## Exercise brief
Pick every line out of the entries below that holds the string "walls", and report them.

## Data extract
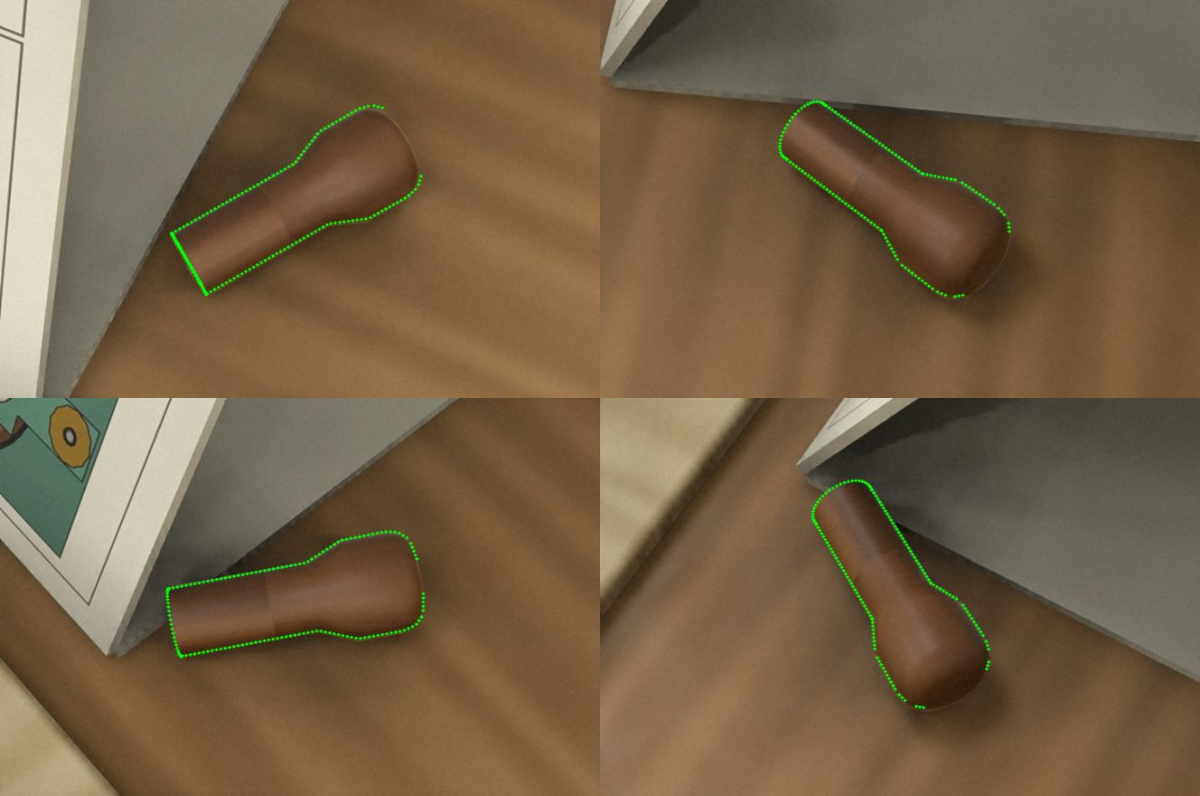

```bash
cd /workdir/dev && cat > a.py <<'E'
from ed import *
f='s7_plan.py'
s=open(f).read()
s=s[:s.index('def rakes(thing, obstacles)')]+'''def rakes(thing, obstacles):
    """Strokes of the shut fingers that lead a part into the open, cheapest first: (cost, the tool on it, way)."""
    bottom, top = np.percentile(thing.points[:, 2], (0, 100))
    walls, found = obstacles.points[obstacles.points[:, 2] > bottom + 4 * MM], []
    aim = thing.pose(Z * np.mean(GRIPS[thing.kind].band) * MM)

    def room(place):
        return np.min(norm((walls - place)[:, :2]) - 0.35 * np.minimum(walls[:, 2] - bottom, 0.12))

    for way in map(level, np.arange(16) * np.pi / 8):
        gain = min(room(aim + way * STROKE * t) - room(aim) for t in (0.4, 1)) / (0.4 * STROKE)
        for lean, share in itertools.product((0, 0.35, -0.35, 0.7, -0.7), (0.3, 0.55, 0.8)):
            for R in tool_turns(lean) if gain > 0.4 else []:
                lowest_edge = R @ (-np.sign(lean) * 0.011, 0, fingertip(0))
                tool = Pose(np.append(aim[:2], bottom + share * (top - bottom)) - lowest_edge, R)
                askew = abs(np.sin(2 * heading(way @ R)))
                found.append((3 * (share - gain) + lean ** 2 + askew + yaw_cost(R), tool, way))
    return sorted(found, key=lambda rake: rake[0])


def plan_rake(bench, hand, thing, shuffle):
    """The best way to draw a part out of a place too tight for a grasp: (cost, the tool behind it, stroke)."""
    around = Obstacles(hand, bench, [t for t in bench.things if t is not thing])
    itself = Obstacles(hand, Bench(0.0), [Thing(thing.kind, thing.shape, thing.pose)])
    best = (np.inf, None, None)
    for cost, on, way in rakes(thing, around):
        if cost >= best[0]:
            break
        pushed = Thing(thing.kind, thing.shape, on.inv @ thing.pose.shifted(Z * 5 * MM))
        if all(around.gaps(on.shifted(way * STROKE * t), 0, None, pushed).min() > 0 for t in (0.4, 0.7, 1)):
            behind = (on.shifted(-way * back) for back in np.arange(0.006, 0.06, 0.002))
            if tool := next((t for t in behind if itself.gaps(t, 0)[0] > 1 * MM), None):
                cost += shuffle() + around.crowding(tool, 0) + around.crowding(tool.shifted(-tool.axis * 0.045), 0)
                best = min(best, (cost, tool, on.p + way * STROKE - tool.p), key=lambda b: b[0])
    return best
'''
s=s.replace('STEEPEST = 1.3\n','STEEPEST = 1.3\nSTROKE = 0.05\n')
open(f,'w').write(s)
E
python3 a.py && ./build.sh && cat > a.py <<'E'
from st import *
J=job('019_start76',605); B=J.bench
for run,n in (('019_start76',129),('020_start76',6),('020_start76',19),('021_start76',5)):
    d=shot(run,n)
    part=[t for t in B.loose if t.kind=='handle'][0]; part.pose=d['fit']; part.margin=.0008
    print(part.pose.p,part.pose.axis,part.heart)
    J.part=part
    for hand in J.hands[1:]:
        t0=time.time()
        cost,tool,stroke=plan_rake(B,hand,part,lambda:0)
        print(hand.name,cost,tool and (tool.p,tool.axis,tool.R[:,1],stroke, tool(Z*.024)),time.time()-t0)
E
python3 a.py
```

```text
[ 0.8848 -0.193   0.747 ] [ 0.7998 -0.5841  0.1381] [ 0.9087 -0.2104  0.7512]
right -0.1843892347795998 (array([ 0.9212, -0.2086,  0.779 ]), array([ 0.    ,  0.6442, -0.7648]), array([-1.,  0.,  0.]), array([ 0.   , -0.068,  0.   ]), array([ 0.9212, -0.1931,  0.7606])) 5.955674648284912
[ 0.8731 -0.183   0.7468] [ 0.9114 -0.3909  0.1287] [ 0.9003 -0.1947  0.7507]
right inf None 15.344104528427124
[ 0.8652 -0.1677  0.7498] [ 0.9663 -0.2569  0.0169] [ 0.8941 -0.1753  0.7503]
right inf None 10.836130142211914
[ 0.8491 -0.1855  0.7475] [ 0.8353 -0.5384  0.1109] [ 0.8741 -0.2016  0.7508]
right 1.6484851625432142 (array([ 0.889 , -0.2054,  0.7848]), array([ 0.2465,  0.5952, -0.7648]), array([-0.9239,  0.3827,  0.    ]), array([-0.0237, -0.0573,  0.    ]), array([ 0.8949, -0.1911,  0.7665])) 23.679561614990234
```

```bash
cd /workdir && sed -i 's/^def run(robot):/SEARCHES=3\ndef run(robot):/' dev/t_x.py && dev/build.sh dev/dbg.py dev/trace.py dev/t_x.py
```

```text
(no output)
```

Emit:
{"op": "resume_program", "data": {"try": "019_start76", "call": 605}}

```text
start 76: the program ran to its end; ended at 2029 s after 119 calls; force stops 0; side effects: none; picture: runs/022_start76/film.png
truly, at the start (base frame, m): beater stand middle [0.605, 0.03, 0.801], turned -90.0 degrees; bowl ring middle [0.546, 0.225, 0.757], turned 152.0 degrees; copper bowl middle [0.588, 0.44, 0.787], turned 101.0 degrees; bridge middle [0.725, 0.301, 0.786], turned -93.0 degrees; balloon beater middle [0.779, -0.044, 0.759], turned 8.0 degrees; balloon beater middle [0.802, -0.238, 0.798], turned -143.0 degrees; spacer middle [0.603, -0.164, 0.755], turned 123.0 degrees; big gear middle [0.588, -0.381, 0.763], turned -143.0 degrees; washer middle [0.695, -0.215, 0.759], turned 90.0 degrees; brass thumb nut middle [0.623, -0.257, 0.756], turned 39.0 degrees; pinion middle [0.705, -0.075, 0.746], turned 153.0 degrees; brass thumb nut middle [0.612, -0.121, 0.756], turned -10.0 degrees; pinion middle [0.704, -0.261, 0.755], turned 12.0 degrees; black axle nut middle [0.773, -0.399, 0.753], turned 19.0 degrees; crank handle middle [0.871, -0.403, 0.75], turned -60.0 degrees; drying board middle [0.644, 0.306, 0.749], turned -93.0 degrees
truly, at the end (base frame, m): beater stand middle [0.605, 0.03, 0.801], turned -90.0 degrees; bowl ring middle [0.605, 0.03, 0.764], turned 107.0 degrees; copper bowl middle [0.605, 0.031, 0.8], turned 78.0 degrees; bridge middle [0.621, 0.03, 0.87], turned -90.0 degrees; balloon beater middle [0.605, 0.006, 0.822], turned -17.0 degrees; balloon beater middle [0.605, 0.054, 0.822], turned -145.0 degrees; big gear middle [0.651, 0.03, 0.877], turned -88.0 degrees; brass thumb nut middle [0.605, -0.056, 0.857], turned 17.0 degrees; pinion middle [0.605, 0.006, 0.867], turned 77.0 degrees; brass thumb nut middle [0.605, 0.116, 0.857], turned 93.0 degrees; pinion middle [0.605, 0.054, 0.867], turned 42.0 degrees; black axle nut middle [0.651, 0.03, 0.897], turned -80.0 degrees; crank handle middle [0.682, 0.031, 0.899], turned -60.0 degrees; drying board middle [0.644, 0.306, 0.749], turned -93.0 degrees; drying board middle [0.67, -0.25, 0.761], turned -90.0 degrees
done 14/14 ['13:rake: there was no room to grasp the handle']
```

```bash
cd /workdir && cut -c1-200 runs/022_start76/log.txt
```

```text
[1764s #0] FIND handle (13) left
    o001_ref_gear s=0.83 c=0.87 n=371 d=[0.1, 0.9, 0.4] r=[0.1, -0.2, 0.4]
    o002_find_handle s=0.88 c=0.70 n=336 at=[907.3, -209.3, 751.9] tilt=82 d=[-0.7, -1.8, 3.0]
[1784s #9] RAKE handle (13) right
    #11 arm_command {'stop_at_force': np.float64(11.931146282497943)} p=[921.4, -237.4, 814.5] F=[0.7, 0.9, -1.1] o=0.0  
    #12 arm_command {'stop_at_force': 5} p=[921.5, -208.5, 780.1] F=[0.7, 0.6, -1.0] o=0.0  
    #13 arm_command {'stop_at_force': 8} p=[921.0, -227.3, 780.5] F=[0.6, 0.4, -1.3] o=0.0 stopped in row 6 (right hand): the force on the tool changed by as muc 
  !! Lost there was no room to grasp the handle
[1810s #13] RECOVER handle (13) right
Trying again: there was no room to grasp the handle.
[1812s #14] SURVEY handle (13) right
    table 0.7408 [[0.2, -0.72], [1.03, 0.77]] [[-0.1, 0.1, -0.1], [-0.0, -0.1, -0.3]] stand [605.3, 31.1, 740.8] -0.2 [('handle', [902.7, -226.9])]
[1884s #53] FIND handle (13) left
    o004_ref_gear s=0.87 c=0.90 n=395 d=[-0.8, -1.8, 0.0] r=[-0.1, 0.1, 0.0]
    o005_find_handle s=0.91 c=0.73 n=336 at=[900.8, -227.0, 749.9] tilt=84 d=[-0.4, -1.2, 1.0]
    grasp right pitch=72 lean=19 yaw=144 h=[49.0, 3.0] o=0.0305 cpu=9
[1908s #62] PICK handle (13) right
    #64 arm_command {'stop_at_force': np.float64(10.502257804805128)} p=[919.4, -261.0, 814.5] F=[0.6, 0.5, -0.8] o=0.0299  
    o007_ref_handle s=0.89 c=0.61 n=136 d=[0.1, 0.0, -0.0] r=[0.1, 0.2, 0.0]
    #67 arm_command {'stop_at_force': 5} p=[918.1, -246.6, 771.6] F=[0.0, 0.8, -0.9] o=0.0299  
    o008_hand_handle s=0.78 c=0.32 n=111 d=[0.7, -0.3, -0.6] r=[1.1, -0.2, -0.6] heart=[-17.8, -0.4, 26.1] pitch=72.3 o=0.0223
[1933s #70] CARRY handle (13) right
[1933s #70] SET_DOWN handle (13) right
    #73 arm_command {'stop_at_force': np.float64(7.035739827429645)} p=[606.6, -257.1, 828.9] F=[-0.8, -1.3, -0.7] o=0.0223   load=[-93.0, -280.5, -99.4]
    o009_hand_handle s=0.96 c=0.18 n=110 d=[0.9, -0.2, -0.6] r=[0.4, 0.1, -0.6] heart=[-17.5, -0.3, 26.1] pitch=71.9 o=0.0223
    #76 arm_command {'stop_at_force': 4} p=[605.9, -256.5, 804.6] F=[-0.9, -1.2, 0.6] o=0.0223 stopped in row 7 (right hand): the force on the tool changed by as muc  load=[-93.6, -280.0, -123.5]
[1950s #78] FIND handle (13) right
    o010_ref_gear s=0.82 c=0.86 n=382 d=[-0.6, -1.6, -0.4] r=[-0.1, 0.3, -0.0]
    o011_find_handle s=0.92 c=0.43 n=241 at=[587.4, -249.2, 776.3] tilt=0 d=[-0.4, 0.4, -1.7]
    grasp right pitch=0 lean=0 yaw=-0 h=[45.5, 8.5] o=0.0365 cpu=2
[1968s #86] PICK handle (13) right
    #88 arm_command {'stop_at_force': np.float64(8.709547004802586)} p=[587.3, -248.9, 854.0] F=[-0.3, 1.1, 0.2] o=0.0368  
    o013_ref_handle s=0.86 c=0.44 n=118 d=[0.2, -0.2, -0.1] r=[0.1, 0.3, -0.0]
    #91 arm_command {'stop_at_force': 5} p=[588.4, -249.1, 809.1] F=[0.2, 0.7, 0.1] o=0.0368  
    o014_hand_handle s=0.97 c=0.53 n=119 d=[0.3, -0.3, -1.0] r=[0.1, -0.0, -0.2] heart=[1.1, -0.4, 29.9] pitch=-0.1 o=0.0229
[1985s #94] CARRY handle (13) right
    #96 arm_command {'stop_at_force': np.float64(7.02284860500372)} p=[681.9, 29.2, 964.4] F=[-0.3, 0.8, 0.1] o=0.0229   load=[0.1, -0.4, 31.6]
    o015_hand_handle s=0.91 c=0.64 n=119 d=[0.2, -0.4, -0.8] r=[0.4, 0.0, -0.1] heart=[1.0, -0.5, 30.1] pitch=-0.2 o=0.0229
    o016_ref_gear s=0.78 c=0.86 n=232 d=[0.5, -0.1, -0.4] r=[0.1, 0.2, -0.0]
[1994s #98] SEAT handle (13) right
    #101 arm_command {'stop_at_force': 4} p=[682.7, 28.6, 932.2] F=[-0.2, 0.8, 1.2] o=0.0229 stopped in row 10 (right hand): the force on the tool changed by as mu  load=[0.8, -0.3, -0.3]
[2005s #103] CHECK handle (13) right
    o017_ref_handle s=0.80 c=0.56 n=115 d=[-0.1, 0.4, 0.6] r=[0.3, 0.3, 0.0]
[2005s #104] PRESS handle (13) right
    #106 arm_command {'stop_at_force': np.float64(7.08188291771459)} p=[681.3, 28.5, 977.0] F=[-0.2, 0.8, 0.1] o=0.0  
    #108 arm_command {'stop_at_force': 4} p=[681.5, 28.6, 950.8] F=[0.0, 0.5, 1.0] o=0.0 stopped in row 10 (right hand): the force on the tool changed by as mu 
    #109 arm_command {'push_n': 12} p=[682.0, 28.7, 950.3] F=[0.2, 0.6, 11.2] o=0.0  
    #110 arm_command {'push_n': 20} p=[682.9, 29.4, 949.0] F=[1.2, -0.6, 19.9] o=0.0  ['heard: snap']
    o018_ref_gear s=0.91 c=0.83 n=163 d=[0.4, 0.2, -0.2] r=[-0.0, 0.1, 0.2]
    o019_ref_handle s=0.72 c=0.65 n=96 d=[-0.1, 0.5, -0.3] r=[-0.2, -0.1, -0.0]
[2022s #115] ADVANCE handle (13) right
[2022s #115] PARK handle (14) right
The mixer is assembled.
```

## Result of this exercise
    walls, found = obstacles.points[obstacles.points[:, 2] > bottom + 4 * MM], []
        return np.min(norm((walls - place)[:, :2]) - 0.35 * np.minimum(walls[:, 2] - bottom, 0.12))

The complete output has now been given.